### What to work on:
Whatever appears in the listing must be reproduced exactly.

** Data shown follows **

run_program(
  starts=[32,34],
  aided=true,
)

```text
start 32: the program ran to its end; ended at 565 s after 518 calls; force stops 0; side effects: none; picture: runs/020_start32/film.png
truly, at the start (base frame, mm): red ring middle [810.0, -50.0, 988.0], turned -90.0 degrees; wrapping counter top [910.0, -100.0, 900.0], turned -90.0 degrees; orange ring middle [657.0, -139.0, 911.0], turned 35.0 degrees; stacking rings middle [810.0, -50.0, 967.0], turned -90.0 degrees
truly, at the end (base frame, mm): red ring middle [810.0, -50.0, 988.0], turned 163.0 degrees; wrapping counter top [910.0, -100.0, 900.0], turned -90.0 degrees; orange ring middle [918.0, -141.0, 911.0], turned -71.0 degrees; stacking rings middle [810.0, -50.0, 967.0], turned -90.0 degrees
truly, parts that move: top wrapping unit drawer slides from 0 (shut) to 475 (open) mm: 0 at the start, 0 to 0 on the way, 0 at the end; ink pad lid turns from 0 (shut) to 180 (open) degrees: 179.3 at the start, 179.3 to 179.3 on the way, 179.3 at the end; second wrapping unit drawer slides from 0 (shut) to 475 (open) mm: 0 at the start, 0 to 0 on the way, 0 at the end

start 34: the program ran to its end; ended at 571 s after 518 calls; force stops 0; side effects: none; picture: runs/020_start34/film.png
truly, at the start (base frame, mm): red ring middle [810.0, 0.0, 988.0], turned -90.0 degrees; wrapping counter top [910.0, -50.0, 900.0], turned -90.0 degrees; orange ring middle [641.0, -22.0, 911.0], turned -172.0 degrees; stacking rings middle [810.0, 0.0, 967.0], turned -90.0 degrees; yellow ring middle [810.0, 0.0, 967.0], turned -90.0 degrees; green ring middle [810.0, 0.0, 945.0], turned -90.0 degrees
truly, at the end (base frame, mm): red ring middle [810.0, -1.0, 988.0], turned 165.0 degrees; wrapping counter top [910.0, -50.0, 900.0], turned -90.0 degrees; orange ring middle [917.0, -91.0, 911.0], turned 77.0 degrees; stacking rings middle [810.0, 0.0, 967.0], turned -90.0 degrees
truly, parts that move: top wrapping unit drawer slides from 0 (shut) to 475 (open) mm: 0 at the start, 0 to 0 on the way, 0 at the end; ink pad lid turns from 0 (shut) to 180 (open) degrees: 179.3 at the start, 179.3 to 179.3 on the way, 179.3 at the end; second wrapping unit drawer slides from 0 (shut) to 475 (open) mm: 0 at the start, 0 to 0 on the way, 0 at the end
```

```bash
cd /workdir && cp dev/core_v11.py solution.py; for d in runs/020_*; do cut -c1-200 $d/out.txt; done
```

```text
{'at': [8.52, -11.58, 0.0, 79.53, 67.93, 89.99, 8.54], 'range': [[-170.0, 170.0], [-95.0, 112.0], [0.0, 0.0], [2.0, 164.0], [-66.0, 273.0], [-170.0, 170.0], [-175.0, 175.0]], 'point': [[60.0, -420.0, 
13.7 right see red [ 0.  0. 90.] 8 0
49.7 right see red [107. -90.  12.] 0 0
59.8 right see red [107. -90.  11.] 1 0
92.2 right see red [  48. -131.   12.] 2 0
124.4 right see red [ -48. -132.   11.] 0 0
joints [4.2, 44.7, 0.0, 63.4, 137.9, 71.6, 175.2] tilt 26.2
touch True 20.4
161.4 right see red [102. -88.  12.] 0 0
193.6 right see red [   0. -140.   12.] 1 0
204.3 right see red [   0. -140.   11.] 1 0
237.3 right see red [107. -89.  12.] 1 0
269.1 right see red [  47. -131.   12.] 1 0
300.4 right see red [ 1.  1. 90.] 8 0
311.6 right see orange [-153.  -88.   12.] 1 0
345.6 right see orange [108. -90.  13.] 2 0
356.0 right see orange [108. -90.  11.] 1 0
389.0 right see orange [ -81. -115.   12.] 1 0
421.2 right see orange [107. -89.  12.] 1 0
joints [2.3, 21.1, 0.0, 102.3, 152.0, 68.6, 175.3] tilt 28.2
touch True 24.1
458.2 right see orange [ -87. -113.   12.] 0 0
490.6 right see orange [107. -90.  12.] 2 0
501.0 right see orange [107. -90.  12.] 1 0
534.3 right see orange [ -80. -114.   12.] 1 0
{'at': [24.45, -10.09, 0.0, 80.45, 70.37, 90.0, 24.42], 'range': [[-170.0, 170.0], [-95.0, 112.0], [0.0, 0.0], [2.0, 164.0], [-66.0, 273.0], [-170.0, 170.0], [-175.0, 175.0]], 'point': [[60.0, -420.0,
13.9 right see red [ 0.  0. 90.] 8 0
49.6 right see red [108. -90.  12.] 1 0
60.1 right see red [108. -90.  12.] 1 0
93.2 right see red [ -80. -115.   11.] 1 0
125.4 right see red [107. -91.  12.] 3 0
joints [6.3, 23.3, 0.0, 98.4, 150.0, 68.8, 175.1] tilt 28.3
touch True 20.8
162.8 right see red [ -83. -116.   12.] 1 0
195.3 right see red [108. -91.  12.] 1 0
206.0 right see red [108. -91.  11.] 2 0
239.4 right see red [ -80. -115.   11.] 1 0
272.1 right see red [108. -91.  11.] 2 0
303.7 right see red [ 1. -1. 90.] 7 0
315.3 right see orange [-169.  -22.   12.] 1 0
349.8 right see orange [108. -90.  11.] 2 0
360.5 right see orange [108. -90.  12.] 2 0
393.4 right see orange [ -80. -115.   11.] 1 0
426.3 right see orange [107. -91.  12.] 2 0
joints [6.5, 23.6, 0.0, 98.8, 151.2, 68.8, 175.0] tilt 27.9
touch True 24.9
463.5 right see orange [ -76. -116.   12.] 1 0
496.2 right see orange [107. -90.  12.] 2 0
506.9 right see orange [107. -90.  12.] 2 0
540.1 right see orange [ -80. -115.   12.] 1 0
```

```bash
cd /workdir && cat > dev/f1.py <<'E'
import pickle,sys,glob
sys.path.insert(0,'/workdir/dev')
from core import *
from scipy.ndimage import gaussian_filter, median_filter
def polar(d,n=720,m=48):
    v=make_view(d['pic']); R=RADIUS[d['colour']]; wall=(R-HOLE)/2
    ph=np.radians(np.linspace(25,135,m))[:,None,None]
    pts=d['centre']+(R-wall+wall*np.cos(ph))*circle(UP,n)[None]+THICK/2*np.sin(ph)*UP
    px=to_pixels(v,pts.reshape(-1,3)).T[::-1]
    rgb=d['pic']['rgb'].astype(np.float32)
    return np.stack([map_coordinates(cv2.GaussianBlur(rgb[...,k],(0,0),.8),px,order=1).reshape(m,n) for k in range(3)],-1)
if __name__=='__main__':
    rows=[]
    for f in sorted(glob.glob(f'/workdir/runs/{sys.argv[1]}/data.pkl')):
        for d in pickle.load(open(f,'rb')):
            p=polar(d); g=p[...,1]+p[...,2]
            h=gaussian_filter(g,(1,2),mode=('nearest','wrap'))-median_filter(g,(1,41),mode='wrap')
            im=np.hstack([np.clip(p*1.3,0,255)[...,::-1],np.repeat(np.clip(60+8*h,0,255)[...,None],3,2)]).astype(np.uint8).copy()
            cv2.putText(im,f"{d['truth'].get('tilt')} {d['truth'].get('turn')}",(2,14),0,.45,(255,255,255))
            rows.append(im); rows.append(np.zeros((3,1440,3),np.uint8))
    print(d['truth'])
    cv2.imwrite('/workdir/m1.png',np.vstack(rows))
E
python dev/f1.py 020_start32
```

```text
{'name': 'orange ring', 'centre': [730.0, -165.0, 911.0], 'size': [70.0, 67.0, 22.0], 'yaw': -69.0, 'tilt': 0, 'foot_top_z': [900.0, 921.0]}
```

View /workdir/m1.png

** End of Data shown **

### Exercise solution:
run_program(
  starts=[32,34],
  aided=true,
)

```text
start 32: the program ran to its end; ended at 565 s after 518 calls; force stops 0; side effects: none; picture: runs/020_start32/film.png
truly, at the start (base frame, mm): red ring middle [810.0, -50.0, 988.0], turned -90.0 degrees; wrapping counter top [910.0, -100.0, 900.0], turned -90.0 degrees; orange ring middle [657.0, -139.0, 911.0], turned 35.0 degrees; stacking rings middle [810.0, -50.0, 967.0], turned -90.0 degrees
truly, at the end (base frame, mm): red ring middle [810.0, -50.0, 988.0], turned 163.0 degrees; wrapping counter top [910.0, -100.0, 900.0], turned -90.0 degrees; orange ring middle [918.0, -141.0, 911.0], turned -71.0 degrees; stacking rings middle [810.0, -50.0, 967.0], turned -90.0 degrees
truly, parts that move: top wrapping unit drawer slides from 0 (shut) to 475 (open) mm: 0 at the start, 0 to 0 on the way, 0 at the end; ink pad lid turns from 0 (shut) to 180 (open) degrees: 179.3 at the start, 179.3 to 179.3 on the way, 179.3 at the end; second wrapping unit drawer slides from 0 (shut) to 475 (open) mm: 0 at the start, 0 to 0 on the way, 0 at the end

start 34: the program ran to its end; ended at 571 s after 518 calls; force stops 0; side effects: none; picture: runs/020_start34/film.png
truly, at the start (base frame, mm): red ring middle [810.0, 0.0, 988.0], turned -90.0 degrees; wrapping counter top [910.0, -50.0, 900.0], turned -90.0 degrees; orange ring middle [641.0, -22.0, 911.0], turned -172.0 degrees; stacking rings middle [810.0, 0.0, 967.0], turned -90.0 degrees; yellow ring middle [810.0, 0.0, 967.0], turned -90.0 degrees; green ring middle [810.0, 0.0, 945.0], turned -90.0 degrees
truly, at the end (base frame, mm): red ring middle [810.0, -1.0, 988.0], turned 165.0 degrees; wrapping counter top [910.0, -50.0, 900.0], turned -90.0 degrees; orange ring middle [917.0, -91.0, 911.0], turned 77.0 degrees; stacking rings middle [810.0, 0.0, 967.0], turned -90.0 degrees
truly, parts that move: top wrapping unit drawer slides from 0 (shut) to 475 (open) mm: 0 at the start, 0 to 0 on the way, 0 at the end; ink pad lid turns from 0 (shut) to 180 (open) degrees: 179.3 at the start, 179.3 to 179.3 on the way, 179.3 at the end; second wrapping unit drawer slides from 0 (shut) to 475 (open) mm: 0 at the start, 0 to 0 on the way, 0 at the end
```

```bash
cd /workdir && cp dev/core_v11.py solution.py; for d in runs/020_*; do cut -c1-200 $d/out.txt; done
```

```text
{'at': [8.52, -11.58, 0.0, 79.53, 67.93, 89.99, 8.54], 'range': [[-170.0, 170.0], [-95.0, 112.0], [0.0, 0.0], [2.0, 164.0], [-66.0, 273.0], [-170.0, 170.0], [-175.0, 175.0]], 'point': [[60.0, -420.0, 
13.7 right see red [ 0.  0. 90.] 8 0
49.7 right see red [107. -90.  12.] 0 0
59.8 right see red [107. -90.  11.] 1 0
92.2 right see red [  48. -131.   12.] 2 0
124.4 right see red [ -48. -132.   11.] 0 0
joints [4.2, 44.7, 0.0, 63.4, 137.9, 71.6, 175.2] tilt 26.2
touch True 20.4
161.4 right see red [102. -88.  12.] 0 0
193.6 right see red [   0. -140.   12.] 1 0
204.3 right see red [   0. -140.   11.] 1 0
237.3 right see red [107. -89.  12.] 1 0
269.1 right see red [  47. -131.   12.] 1 0
300.4 right see red [ 1.  1. 90.] 8 0
311.6 right see orange [-153.  -88.   12.] 1 0
345.6 right see orange [108. -90.  13.] 2 0
356.0 right see orange [108. -90.  11.] 1 0
389.0 right see orange [ -81. -115.   12.] 1 0
421.2 right see orange [107. -89.  12.] 1 0
joints [2.3, 21.1, 0.0, 102.3, 152.0, 68.6, 175.3] tilt 28.2
touch True 24.1
458.2 right see orange [ -87. -113.   12.] 0 0
490.6 right see orange [107. -90.  12.] 2 0
501.0 right see orange [107. -90.  12.] 1 0
534.3 right see orange [ -80. -114.   12.] 1 0
{'at': [24.45, -10.09, 0.0, 80.45, 70.37, 90.0, 24.42], 'range': [[-170.0, 170.0], [-95.0, 112.0], [0.0, 0.0], [2.0, 164.0], [-66.0, 273.0], [-170.0, 170.0], [-175.0, 175.0]], 'point': [[60.0, -420.0,
13.9 right see red [ 0.  0. 90.] 8 0
49.6 right see red [108. -90.  12.] 1 0
60.1 right see red [108. -90.  12.] 1 0
93.2 right see red [ -80. -115.   11.] 1 0
125.4 right see red [107. -91.  12.] 3 0
joints [6.3, 23.3, 0.0, 98.4, 150.0, 68.8, 175.1] tilt 28.3
touch True 20.8
162.8 right see red [ -83. -116.   12.] 1 0
195.3 right see red [108. -91.  12.] 1 0
206.0 right see red [108. -91.  11.] 2 0
239.4 right see red [ -80. -115.   11.] 1 0
272.1 right see red [108. -91.  11.] 2 0
303.7 right see red [ 1. -1. 90.] 7 0
315.3 right see orange [-169.  -22.   12.] 1 0
349.8 right see orange [108. -90.  11.] 2 0
360.5 right see orange [108. -90.  12.] 2 0
393.4 right see orange [ -80. -115.   11.] 1 0
426.3 right see orange [107. -91.  12.] 2 0
joints [6.5, 23.6, 0.0, 98.8, 151.2, 68.8, 175.0] tilt 27.9
touch True 24.9
463.5 right see orange [ -76. -116.   12.] 1 0
496.2 right see orange [107. -90.  12.] 2 0
506.9 right see orange [107. -90.  12.] 2 0
540.1 right see orange [ -80. -115.   12.] 1 0
```

```bash
cd /workdir && cat > dev/f1.py <<'E'
import pickle,sys,glob
sys.path.insert(0,'/workdir/dev')
from core import *
from scipy.ndimage import gaussian_filter, median_filter
def polar(d,n=720,m=48):
    v=make_view(d['pic']); R=RADIUS[d['colour']]; wall=(R-HOLE)/2
    ph=np.radians(np.linspace(25,135,m))[:,None,None]
    pts=d['centre']+(R-wall+wall*np.cos(ph))*circle(UP,n)[None]+THICK/2*np.sin(ph)*UP
    px=to_pixels(v,pts.reshape(-1,3)).T[::-1]
    rgb=d['pic']['rgb'].astype(np.float32)
    return np.stack([map_coordinates(cv2.GaussianBlur(rgb[...,k],(0,0),.8),px,order=1).reshape(m,n) for k in range(3)],-1)
if __name__=='__main__':
    rows=[]
    for f in sorted(glob.glob(f'/workdir/runs/{sys.argv[1]}/data.pkl')):
        for d in pickle.load(open(f,'rb')):
            p=polar(d); g=p[...,1]+p[...,2]
            h=gaussian_filter(g,(1,2),mode=('nearest','wrap'))-median_filter(g,(1,41),mode='wrap')
            im=np.hstack([np.clip(p*1.3,0,255)[...,::-1],np.repeat(np.clip(60+8*h,0,255)[...,None],3,2)]).astype(np.uint8).copy()
            cv2.putText(im,f"{d['truth'].get('tilt')} {d['truth'].get('turn')}",(2,14),0,.45,(255,255,255))
            rows.append(im); rows.append(np.zeros((3,1440,3),np.uint8))
    print(d['truth'])
    cv2.imwrite('/workdir/m1.png',np.vstack(rows))
E
python dev/f1.py 020_start32
```

```text
{'name': 'orange ring', 'centre': [730.0, -165.0, 911.0], 'size': [70.0, 67.0, 22.0], 'yaw': -69.0, 'tilt': 0, 'foot_top_z': [900.0, 921.0]}
```

View /workdir/m1.png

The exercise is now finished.